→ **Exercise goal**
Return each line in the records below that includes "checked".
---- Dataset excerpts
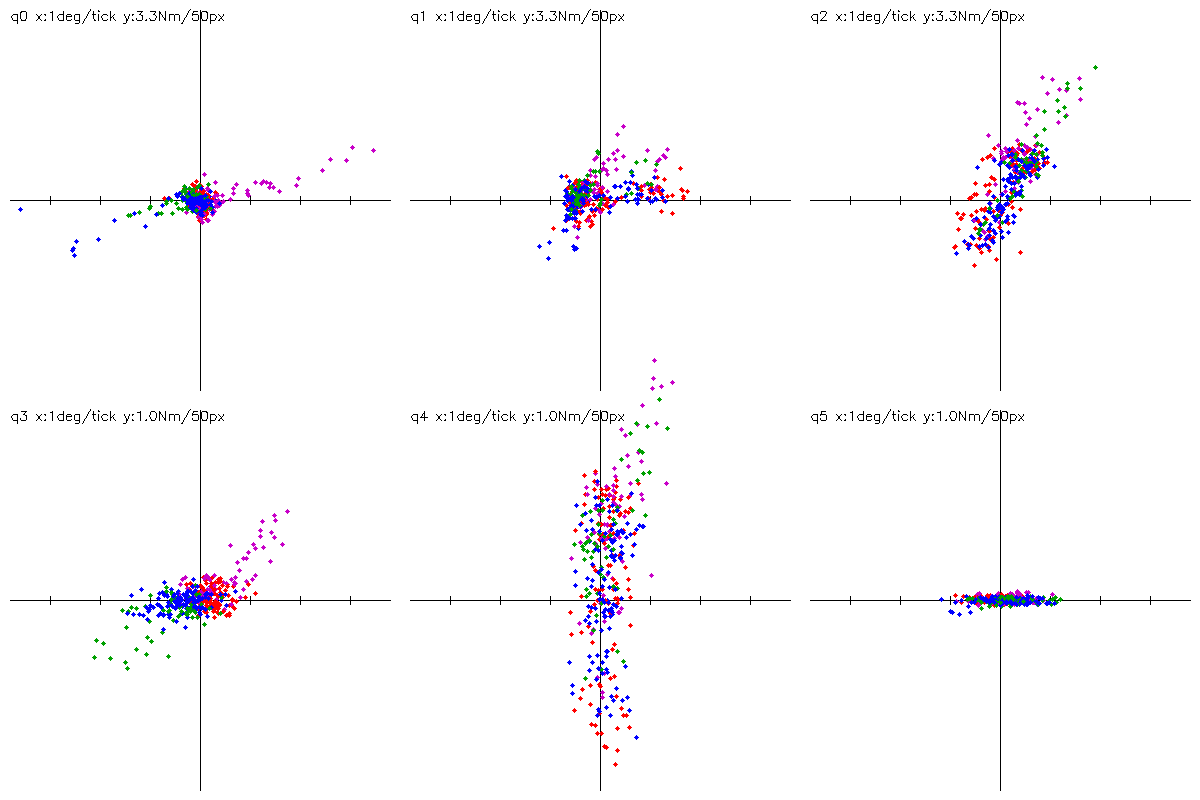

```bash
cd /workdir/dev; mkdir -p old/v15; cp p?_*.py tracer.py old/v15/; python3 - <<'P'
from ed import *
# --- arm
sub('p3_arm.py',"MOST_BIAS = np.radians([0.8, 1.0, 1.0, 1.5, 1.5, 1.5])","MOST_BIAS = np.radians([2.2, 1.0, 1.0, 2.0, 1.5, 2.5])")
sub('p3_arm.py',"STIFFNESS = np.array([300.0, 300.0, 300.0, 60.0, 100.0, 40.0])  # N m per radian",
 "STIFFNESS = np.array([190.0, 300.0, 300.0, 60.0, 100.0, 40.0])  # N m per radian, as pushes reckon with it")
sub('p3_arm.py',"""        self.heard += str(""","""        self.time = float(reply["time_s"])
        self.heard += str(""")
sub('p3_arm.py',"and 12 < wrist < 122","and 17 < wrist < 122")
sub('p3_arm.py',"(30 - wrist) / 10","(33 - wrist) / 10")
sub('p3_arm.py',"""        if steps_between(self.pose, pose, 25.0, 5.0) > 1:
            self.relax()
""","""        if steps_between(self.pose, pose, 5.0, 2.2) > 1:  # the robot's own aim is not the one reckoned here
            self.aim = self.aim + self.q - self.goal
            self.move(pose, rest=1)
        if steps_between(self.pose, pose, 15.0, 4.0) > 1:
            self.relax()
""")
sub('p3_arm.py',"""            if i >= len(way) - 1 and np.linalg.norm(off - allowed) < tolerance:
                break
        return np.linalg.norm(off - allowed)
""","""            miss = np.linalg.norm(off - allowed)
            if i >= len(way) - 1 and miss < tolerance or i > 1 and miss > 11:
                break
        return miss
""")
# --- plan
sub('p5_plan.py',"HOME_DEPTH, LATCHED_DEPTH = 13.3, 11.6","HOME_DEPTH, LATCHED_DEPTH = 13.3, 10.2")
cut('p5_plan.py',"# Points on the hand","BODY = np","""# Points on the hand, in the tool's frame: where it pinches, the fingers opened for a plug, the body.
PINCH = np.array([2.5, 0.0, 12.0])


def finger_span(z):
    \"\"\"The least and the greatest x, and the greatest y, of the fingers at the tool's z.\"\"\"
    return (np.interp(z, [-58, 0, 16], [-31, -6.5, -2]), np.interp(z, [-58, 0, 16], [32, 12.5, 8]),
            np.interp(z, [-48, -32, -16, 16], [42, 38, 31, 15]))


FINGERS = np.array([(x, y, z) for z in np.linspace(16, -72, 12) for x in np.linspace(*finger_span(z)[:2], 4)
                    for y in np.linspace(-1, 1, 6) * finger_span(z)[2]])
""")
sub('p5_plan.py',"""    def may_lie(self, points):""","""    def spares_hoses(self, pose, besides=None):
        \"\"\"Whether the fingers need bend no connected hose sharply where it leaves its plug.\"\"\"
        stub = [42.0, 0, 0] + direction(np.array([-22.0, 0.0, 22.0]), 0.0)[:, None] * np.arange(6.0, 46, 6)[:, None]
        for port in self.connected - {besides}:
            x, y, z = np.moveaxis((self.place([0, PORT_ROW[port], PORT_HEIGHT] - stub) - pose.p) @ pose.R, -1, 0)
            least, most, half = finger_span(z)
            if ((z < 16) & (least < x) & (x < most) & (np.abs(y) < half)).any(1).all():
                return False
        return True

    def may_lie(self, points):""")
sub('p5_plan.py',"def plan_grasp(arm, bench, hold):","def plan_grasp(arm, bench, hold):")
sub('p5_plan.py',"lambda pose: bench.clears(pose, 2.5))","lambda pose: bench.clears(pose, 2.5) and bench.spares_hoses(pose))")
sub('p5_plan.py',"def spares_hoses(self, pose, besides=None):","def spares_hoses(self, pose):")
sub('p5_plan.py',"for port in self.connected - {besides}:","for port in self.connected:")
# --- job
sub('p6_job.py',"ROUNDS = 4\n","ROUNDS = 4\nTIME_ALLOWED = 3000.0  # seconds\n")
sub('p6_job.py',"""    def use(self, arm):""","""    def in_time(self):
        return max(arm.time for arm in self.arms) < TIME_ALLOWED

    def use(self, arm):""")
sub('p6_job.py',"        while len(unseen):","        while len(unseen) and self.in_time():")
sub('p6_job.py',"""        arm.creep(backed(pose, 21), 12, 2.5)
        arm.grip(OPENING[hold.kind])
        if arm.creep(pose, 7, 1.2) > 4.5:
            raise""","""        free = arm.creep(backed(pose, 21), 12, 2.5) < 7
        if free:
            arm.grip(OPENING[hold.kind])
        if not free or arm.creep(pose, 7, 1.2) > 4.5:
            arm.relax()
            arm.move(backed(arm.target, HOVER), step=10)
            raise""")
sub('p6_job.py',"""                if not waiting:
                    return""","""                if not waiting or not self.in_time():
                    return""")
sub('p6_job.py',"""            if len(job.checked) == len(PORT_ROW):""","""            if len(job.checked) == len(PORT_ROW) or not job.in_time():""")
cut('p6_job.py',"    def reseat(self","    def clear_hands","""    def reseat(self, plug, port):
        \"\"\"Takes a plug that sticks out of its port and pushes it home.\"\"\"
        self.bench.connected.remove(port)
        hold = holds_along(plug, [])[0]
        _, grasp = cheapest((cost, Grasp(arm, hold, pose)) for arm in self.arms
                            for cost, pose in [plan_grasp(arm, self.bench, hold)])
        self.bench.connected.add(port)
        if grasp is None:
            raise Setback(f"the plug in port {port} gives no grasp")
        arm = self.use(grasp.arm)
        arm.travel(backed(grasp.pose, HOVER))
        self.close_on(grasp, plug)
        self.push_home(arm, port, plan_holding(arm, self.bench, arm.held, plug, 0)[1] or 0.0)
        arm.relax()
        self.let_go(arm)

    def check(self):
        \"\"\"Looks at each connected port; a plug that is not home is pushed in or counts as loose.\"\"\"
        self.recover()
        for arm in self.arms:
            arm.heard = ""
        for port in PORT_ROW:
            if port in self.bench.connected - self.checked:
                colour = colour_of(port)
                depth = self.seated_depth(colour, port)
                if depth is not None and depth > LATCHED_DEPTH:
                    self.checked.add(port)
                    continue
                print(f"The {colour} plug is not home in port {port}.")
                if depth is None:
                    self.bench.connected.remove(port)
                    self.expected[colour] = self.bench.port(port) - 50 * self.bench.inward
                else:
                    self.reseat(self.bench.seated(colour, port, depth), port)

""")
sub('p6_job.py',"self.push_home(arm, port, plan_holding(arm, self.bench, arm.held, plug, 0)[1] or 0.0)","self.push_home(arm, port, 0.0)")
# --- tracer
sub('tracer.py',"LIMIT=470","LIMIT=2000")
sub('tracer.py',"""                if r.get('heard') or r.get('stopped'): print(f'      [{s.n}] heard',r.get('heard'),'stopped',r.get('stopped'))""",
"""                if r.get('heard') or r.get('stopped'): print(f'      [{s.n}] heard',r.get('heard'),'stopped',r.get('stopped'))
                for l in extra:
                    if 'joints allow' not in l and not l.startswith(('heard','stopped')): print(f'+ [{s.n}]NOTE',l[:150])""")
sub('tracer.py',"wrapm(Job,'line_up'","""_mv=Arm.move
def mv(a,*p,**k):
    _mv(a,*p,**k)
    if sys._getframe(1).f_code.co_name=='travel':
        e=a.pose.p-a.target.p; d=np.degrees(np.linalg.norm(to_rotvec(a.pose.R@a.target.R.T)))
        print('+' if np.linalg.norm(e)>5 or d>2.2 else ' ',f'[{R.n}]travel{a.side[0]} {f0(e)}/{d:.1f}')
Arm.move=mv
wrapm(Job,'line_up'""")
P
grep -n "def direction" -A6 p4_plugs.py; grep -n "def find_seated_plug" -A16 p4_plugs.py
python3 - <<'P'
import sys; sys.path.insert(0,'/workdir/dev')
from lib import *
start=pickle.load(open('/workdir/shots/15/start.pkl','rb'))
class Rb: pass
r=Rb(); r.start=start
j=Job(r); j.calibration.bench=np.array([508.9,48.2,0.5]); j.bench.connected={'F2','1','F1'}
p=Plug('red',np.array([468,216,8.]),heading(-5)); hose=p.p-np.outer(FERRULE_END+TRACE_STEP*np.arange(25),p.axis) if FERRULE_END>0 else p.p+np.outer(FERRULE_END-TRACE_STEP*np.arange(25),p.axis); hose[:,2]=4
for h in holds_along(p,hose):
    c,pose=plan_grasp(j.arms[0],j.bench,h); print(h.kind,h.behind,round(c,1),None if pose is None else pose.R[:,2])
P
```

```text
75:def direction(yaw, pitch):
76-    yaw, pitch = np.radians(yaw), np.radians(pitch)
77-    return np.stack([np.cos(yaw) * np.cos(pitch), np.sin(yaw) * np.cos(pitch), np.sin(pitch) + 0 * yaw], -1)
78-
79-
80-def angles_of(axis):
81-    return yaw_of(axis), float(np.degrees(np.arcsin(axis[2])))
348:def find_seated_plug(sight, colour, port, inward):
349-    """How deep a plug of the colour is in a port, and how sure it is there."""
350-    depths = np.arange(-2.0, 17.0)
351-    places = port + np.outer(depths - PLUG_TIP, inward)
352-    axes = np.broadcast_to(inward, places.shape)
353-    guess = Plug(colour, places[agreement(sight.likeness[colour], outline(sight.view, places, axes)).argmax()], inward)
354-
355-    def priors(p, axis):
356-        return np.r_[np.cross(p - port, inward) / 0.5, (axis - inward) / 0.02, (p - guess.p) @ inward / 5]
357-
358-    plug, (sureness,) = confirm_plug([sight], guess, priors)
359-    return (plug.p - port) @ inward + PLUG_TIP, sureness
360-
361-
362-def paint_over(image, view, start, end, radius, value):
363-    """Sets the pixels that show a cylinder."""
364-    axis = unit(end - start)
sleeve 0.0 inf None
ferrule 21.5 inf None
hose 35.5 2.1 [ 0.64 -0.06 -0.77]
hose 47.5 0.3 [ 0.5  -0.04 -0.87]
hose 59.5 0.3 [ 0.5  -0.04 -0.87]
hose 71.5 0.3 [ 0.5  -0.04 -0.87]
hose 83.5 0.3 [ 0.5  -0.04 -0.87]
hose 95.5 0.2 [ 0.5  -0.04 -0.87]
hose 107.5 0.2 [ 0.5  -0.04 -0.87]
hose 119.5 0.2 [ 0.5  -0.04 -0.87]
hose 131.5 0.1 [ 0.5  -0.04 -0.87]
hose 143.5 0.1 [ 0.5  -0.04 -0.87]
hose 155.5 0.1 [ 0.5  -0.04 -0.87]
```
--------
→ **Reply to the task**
sub('p6_job.py',"""            if len(job.checked) == len(PORT_ROW):""","""            if len(job.checked) == len(PORT_ROW) or not job.in_time():""")
            if port in self.bench.connected - self.checked:
                    self.checked.add(port)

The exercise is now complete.